Kevin Bacon, John Goodman, Mark Wahlberg, Patriots Day

Deepwater was very contained. Once everyone was established and on the rig, it was almost a haunted house of explosions, creaks, groans, rivets popping, valves rupturing, all of it making it a very claustrophobic film at times.  Patriots Day covers several days over the entire city of Boston sprawling out into the final battle in Watertown, and unlike the Deepwater Horizon incident, America watched the initial explosion, the aftermath, and the manhunt leading to the boat in a backyard over 100 hours of nearly non-stop news coverage.  Also, as I mentioned in the opening, this is also rawer wound; it’s been only a few, scant years and Boston is still very much in healing mode.  Berg got some pushback when he tried to get permits to film at some of the actual locations.


John Goodman, Patriots Day

My only criticism of Patriots Day is that it feels like it takes a hair too long to get going, but there are so many moving parts  that I don’t even know if that’s a valid beef, but once the bombings occur, there isn’t a person moving in the theater until after the credits roll (again utilizing what he did in Deepwater, Berg brings in the real people chronicled in the film. You see they’re real people, you see the physical price some of them paid that day and it’s just another way Berg denudes these films of Hollywoodish glamour and makes them more cinematic monuments.

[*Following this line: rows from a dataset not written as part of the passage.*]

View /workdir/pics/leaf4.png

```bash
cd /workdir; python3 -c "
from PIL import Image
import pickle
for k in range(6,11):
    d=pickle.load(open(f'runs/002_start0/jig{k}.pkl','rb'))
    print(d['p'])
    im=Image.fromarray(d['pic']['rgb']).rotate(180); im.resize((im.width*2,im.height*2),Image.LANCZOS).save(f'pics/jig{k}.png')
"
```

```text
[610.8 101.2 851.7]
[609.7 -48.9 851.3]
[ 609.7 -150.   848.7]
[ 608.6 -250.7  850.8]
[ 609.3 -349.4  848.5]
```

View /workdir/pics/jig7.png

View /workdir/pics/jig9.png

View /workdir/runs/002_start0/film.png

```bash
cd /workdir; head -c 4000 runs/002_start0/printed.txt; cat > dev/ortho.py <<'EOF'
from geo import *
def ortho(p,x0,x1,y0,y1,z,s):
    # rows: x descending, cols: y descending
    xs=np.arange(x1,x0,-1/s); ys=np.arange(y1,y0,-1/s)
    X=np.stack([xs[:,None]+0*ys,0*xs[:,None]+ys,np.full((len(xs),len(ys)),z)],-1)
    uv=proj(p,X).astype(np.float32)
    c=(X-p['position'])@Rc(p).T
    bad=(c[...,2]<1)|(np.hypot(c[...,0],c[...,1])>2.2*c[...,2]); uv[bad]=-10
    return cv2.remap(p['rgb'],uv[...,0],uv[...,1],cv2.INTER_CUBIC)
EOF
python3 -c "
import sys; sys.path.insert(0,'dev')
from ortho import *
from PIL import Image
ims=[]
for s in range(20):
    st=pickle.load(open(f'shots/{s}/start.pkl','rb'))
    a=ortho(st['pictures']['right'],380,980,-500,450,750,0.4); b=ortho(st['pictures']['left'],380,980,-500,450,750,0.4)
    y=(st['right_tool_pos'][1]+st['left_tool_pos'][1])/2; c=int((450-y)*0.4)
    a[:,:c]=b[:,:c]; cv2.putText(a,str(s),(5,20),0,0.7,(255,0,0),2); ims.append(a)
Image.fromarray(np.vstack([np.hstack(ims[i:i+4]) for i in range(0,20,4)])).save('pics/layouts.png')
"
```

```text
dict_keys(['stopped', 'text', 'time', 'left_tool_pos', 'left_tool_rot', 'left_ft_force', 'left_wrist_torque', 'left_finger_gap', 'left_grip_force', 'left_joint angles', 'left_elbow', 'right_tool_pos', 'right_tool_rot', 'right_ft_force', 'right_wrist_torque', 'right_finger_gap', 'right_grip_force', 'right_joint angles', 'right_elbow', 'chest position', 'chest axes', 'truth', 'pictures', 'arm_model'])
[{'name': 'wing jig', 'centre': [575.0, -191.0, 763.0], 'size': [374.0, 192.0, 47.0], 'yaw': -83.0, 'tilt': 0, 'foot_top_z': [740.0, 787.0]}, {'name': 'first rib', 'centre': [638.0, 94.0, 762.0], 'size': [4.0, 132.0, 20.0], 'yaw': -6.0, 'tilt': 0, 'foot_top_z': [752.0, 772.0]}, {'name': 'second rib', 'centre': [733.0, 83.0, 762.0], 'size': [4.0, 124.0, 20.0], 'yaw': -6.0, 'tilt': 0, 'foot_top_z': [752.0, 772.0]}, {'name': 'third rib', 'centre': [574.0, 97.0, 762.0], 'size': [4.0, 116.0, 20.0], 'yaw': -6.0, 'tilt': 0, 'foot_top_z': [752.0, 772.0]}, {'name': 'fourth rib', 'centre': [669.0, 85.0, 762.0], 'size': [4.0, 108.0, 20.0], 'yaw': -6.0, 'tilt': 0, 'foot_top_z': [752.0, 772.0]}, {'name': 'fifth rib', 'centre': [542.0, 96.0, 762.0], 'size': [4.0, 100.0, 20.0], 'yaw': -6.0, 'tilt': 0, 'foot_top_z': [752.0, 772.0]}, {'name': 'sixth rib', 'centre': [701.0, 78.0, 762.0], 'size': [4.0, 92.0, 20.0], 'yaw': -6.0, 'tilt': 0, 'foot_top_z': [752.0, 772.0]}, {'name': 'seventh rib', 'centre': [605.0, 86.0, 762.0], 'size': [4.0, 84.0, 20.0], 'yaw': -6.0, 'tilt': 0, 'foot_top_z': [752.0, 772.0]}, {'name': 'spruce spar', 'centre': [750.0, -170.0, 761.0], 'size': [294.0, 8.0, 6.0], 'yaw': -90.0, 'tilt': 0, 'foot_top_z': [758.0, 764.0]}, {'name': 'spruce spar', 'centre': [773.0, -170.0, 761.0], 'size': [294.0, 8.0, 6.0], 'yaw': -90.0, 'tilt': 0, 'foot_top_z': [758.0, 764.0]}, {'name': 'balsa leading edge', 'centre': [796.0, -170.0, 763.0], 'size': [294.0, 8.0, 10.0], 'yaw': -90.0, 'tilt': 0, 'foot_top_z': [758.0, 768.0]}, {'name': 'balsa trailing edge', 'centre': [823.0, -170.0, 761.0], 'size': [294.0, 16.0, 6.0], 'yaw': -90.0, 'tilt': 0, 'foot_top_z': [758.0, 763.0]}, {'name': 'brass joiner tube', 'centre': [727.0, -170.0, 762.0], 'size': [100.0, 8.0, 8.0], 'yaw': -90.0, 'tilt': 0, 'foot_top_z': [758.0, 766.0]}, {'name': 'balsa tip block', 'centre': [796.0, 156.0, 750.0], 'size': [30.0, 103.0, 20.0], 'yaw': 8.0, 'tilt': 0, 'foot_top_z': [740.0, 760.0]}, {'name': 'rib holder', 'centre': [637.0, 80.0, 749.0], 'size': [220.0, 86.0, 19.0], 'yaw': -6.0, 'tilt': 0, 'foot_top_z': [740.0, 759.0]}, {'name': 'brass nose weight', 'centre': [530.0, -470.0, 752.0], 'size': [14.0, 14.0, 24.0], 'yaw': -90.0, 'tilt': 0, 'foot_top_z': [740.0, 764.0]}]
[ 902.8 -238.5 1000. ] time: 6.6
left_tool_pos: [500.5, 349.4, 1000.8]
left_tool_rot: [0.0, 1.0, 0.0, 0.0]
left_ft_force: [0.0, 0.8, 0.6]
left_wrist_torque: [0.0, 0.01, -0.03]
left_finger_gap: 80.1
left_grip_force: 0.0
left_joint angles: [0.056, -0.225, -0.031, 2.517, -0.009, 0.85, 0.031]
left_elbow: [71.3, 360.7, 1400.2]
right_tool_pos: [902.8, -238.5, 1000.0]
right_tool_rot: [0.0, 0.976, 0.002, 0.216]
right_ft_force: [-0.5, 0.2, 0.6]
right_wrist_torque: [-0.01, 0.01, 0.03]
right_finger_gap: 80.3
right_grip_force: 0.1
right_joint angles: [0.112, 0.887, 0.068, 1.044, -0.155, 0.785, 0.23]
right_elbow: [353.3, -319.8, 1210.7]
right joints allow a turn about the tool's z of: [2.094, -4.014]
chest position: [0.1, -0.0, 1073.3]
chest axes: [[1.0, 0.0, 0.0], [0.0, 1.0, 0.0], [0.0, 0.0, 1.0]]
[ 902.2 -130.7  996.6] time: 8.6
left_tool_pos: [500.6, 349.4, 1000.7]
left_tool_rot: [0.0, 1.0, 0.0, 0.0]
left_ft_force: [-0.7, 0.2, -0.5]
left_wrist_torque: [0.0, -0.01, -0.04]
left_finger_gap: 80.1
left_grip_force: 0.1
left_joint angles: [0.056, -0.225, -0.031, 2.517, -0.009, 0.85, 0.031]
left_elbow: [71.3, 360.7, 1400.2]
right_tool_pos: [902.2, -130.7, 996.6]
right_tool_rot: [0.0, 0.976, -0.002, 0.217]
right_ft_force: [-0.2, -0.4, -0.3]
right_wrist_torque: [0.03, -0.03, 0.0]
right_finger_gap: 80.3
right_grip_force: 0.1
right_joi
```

Mark Wahlberg, Deepwater Horizon

You could not ask for a better group of veteran actors to drive this narrative.  JK Simmons, John Goodman, Kevin Bacon, Khandi Alexander, Michelle Monaghan, and so many others give outstanding performances.  What floored me though was how good Mark Wahlberg was in this film.  I’m not a Wahlberg hater; I find him a likable guy, but I’ve alwas felt his brother, Donnie (Band of Brothers, The Sixth Sense) was the Wahlberg who should have been pushed into leading man status.  In this film, Wahlberg raises his game.  He clearly works very well with Berg, and as the audience’s point of view man on the ground, he lays down the best performance of his career.  There’s a scene toward the end of the film that just absolutely floored me.  He gives this little solliloquy in response to being asked if he thinks we can beat this (terrorism).  I wish I could find the whole thing, and this is only the back half, but this scene should have landed hin a Best Actor nomination.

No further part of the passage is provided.